Paint coating cools people by up to 1.5ºC
1st April 2024SINGAPORE: A real-world study by researchers at Nanyang Technological University, Singapore, has shown that the use of cool paint coatings in cities can help pedestrians feel up to 1.5ºC cooler.
Cool paint coatings contain additives that reflect the sun’s heat to reduce surface heat absorption and emission. They have been touted as one way to cool down the urban area and mitigate the urban heat island effect.
Researchers from Nanyang Technological University (NTU) coated the roofs, walls and road pavements of an industrial area in Singapore and found that by comparison with an adjacent uncoated area, the coated environment was up to 2ºC cooler in the afternoon, with pedestrian thermal comfort level improving by up to 1.5ºC.
Measurements were based on the universal thermal climate index – the common international standard for human outdoor temperature sensation that takes into account temperature, relative humidity, thermal radiation, and wind speed.
Experiments
The NTU researchers selected four rectangular buildings that created two parallel street canyons – narrow streets flanked by buildings – in an industrial estate west of Singapore managed by JTC Corporation, the government agency championing sustainable industrial development.
One canyon was coated with cool paints on the roofs, walls, and road pavement, while the other canyon remained as it was as a control for the experiment.
Using environmental sensors, the NTU team monitored the conditions in the two canyons over two months, which included air movement, surface and air temperature, humidity, and radiation, to see how well the cool paint coatings worked in reducing city heat.
The researchers found that during a 24-hour cycle, the cool canyon saw up to a 30% reduction in heat released from the built-up surfaces, resulting in the airtemperature in the cool canyon being cooler than the conventional canyon by up to 2ºC during the hottest time of the day, at around 4pm. As a result, pedestrians in the cool canyon can feel up to 1.5ºC cooler.
The NTU research team also found that air temperature in the cool canyon was lowered because less heat was absorbed by and stored in the building walls, roofs, and roads, and which would subsequently have been released to either heat up the surrounding air or the building’s interior.
Compared to conventional roofs, the roofs with the cool paint coating reflected 50% more sunlight and absorbed up to 40% less heat as a result, during the hottest time of a sunny day. The coated walls also prevented most of the heat from entering the industrial buildings.
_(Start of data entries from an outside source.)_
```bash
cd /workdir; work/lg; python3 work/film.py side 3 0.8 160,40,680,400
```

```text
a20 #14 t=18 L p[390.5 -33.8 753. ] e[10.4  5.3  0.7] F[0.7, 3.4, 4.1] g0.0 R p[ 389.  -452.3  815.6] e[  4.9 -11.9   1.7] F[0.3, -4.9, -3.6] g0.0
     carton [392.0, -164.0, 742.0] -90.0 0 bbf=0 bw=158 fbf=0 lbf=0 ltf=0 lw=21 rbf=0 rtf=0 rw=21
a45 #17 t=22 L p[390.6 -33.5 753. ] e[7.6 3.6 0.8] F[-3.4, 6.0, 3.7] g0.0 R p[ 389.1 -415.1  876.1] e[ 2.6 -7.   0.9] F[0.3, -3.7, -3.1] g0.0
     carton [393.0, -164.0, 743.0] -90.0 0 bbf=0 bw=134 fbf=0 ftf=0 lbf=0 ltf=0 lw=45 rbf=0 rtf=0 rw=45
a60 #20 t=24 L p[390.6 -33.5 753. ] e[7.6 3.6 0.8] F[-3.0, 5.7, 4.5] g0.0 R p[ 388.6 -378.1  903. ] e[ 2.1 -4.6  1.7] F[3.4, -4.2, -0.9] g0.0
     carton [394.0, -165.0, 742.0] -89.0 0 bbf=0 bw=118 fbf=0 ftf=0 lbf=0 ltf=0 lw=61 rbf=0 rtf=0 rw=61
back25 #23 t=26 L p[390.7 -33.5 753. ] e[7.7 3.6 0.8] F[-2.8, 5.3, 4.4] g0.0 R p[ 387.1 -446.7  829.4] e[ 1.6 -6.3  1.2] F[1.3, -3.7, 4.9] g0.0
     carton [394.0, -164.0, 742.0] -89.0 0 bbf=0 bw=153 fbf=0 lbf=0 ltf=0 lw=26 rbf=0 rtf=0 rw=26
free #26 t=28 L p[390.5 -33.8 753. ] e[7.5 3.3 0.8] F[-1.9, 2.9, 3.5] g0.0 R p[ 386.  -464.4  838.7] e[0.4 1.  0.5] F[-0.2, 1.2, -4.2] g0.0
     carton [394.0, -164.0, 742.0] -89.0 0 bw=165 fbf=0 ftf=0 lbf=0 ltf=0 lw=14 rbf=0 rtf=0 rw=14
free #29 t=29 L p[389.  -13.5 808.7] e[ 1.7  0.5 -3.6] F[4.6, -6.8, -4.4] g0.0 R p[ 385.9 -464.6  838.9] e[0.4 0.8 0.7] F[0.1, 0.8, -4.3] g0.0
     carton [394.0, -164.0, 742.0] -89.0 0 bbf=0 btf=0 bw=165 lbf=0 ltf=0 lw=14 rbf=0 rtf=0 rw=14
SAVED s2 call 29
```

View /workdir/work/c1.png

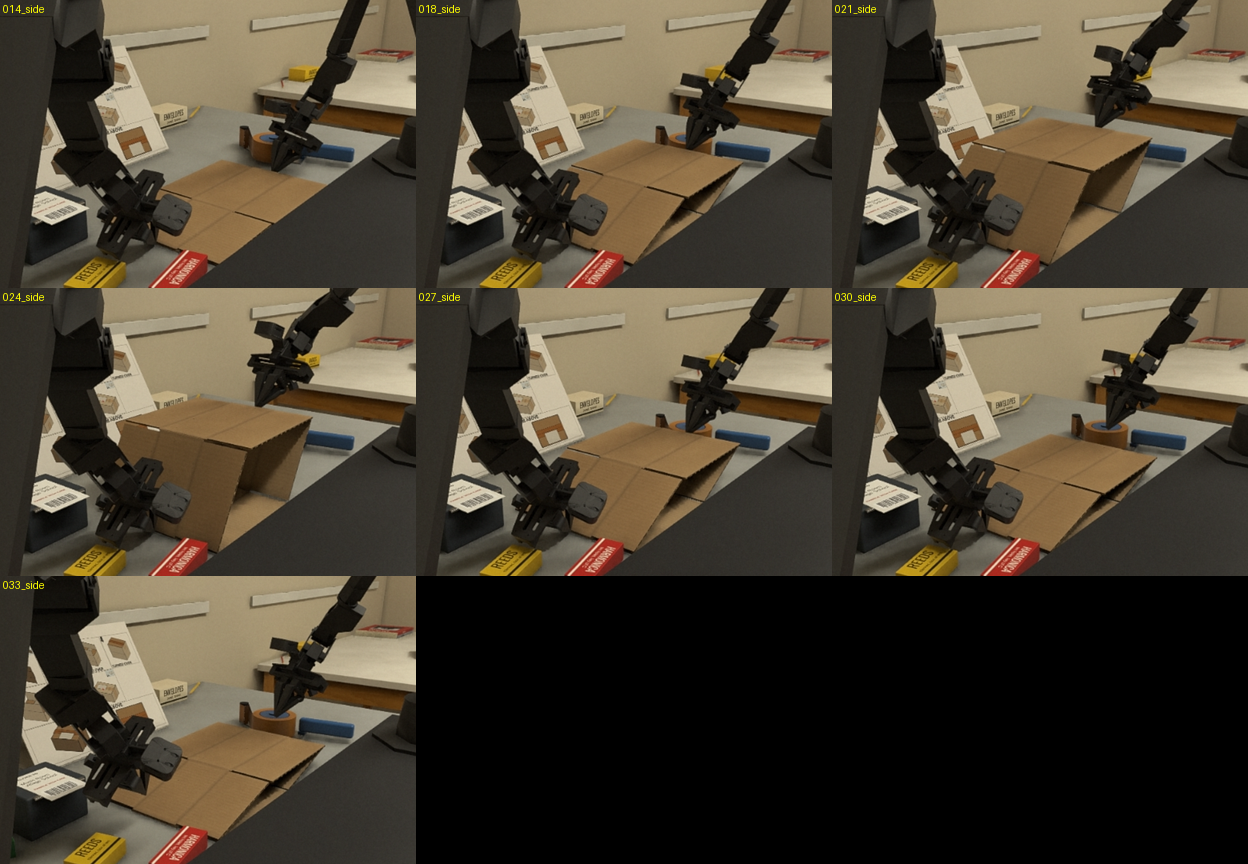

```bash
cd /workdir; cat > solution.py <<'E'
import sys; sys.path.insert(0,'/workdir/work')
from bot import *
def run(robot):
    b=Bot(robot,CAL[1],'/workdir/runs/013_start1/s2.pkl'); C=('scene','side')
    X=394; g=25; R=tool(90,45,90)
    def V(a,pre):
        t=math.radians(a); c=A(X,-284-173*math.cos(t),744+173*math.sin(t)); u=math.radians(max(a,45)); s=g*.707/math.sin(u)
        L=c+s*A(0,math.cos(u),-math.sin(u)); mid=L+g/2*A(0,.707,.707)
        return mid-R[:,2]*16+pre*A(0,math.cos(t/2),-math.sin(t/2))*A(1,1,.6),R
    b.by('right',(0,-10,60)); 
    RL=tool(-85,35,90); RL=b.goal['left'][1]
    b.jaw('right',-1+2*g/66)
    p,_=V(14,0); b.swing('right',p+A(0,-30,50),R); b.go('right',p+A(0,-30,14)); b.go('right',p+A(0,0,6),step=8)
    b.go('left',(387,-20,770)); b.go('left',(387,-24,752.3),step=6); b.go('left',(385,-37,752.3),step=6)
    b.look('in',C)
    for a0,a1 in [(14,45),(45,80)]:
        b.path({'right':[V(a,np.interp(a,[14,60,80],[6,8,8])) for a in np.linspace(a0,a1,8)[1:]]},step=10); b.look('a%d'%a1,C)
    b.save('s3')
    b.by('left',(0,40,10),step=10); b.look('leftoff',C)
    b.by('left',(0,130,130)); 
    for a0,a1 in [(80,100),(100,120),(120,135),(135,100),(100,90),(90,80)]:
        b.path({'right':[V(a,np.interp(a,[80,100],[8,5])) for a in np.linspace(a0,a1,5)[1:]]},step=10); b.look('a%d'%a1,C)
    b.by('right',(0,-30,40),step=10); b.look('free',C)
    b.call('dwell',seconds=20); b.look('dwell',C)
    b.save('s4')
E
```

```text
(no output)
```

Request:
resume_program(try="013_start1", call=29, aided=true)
“This is a minimally intrusive solution for urban cooling that has an immediate effect, compared to other options that often require major urban redevelopment to deploy,” said lead author Dr E V S Kiran Kumar Donthu, who completed the work as a research fellow at NTU’s Energy Research Institute. “Moreover, by reducing the amount of heat absorbed in urban structures, we also reduce heat load in buildings, consequently reducing indoor air conditioning energy consumption.”